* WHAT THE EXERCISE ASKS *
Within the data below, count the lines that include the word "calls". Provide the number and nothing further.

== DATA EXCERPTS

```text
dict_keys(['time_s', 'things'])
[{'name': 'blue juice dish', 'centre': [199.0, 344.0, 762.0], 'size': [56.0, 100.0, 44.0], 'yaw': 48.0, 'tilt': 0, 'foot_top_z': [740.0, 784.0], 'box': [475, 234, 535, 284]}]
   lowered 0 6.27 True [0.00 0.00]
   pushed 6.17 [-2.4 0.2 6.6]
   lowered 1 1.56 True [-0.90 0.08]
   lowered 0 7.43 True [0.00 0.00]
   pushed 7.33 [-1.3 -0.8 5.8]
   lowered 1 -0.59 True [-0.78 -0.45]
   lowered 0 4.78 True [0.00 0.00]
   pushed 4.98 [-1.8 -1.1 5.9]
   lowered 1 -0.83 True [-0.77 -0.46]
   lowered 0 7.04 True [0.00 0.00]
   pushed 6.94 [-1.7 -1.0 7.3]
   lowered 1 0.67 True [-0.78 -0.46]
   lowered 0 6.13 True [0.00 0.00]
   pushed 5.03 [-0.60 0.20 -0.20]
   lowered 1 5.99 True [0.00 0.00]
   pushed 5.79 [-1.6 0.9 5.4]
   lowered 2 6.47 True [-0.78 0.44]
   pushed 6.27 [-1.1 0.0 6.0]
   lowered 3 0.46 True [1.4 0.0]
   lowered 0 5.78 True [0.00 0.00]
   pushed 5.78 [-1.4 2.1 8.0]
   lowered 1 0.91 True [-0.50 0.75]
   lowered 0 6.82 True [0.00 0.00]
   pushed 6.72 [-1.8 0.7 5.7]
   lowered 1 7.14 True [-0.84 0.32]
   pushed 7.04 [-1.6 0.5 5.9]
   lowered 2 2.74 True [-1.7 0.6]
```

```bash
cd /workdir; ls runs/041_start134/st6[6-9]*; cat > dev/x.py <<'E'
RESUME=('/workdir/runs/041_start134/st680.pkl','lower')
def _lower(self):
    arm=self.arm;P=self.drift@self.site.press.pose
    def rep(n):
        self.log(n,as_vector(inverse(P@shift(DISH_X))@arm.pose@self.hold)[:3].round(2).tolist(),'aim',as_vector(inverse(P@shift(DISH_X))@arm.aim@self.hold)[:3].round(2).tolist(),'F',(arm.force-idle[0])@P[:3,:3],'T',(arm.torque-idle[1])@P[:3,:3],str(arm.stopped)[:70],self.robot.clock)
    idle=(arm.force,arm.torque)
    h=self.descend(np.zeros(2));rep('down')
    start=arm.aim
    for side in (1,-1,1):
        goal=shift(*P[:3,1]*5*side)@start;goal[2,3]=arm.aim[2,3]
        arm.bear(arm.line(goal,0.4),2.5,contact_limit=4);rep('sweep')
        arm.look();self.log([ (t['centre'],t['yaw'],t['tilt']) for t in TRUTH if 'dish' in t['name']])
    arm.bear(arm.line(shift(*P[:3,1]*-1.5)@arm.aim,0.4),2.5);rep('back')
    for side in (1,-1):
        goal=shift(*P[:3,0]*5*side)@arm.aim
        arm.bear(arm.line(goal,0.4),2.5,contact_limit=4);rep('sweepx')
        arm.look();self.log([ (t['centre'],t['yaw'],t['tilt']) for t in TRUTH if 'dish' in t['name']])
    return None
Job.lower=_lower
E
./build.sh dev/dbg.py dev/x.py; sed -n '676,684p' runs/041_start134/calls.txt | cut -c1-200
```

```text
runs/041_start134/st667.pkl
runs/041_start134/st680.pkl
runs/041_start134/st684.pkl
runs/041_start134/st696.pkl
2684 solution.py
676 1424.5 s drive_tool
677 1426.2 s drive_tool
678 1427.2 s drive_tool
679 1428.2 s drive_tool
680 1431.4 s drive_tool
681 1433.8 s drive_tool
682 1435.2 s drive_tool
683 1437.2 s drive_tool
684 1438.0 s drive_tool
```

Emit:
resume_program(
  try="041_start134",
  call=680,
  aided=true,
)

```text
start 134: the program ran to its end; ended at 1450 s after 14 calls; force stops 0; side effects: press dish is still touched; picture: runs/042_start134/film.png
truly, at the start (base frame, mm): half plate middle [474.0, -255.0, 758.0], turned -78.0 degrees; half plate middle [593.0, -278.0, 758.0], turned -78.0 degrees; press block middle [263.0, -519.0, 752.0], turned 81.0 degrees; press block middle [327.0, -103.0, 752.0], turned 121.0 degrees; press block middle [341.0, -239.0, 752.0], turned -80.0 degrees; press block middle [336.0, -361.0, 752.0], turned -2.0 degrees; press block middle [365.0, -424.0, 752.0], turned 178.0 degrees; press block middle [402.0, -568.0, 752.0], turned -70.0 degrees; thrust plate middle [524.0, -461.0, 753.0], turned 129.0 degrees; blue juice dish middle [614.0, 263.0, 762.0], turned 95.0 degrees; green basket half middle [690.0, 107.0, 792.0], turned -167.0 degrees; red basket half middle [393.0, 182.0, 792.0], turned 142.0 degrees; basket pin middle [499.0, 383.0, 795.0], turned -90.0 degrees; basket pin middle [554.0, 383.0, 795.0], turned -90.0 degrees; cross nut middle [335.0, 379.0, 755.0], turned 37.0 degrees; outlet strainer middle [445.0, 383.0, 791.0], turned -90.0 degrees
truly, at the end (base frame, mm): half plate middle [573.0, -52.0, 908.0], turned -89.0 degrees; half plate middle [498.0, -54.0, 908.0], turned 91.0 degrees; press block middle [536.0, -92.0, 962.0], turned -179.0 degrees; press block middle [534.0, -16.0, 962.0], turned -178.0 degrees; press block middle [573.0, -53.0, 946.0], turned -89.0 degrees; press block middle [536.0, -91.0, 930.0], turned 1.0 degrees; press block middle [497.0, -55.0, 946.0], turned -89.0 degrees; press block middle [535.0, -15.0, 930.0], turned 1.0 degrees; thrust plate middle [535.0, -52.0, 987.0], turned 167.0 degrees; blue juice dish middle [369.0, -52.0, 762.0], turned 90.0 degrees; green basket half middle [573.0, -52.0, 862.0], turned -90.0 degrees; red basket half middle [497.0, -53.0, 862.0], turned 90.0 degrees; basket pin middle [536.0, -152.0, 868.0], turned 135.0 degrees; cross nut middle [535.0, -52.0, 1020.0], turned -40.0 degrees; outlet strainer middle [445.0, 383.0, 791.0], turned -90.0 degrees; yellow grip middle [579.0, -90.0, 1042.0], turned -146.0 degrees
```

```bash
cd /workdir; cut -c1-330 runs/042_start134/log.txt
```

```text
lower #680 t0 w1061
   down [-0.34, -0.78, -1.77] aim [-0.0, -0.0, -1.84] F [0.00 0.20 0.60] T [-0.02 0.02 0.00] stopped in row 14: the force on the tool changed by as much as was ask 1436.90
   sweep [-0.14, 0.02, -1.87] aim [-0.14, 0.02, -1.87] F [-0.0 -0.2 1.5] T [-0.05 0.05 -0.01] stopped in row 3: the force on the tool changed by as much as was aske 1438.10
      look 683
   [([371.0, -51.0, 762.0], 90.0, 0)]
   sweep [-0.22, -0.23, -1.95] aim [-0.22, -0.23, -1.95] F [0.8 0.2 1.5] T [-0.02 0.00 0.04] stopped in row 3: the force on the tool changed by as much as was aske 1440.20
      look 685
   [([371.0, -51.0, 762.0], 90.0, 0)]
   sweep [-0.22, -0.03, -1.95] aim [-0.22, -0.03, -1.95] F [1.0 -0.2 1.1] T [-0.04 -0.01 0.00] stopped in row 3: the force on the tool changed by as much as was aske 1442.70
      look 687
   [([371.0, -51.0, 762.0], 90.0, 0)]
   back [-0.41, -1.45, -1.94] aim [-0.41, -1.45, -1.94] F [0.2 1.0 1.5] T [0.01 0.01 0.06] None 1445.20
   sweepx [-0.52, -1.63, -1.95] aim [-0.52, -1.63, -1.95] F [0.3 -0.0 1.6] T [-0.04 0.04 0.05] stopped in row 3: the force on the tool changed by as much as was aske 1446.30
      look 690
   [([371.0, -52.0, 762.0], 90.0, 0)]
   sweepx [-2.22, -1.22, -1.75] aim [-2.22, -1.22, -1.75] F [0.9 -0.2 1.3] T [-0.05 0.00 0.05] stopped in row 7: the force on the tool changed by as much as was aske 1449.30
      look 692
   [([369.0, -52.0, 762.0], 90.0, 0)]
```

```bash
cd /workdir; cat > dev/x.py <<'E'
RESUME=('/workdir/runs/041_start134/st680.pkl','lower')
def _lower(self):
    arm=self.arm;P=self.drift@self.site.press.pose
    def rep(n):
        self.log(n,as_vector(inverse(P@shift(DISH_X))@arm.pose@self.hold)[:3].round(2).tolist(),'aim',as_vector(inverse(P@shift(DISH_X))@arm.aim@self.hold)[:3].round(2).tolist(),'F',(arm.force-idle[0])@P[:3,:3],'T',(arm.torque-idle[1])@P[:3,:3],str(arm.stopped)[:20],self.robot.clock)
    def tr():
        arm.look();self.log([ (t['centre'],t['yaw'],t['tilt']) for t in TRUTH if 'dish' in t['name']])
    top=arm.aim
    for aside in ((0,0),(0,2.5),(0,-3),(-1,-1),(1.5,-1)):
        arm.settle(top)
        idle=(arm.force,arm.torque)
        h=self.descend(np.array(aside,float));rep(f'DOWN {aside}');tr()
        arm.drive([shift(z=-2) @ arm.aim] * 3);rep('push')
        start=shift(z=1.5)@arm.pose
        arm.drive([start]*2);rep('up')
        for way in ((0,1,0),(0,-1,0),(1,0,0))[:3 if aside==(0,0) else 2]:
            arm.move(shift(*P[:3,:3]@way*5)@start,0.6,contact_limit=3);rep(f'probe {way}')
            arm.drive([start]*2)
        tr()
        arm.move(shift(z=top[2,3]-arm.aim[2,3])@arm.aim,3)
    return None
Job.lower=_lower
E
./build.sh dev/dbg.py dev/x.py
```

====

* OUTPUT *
2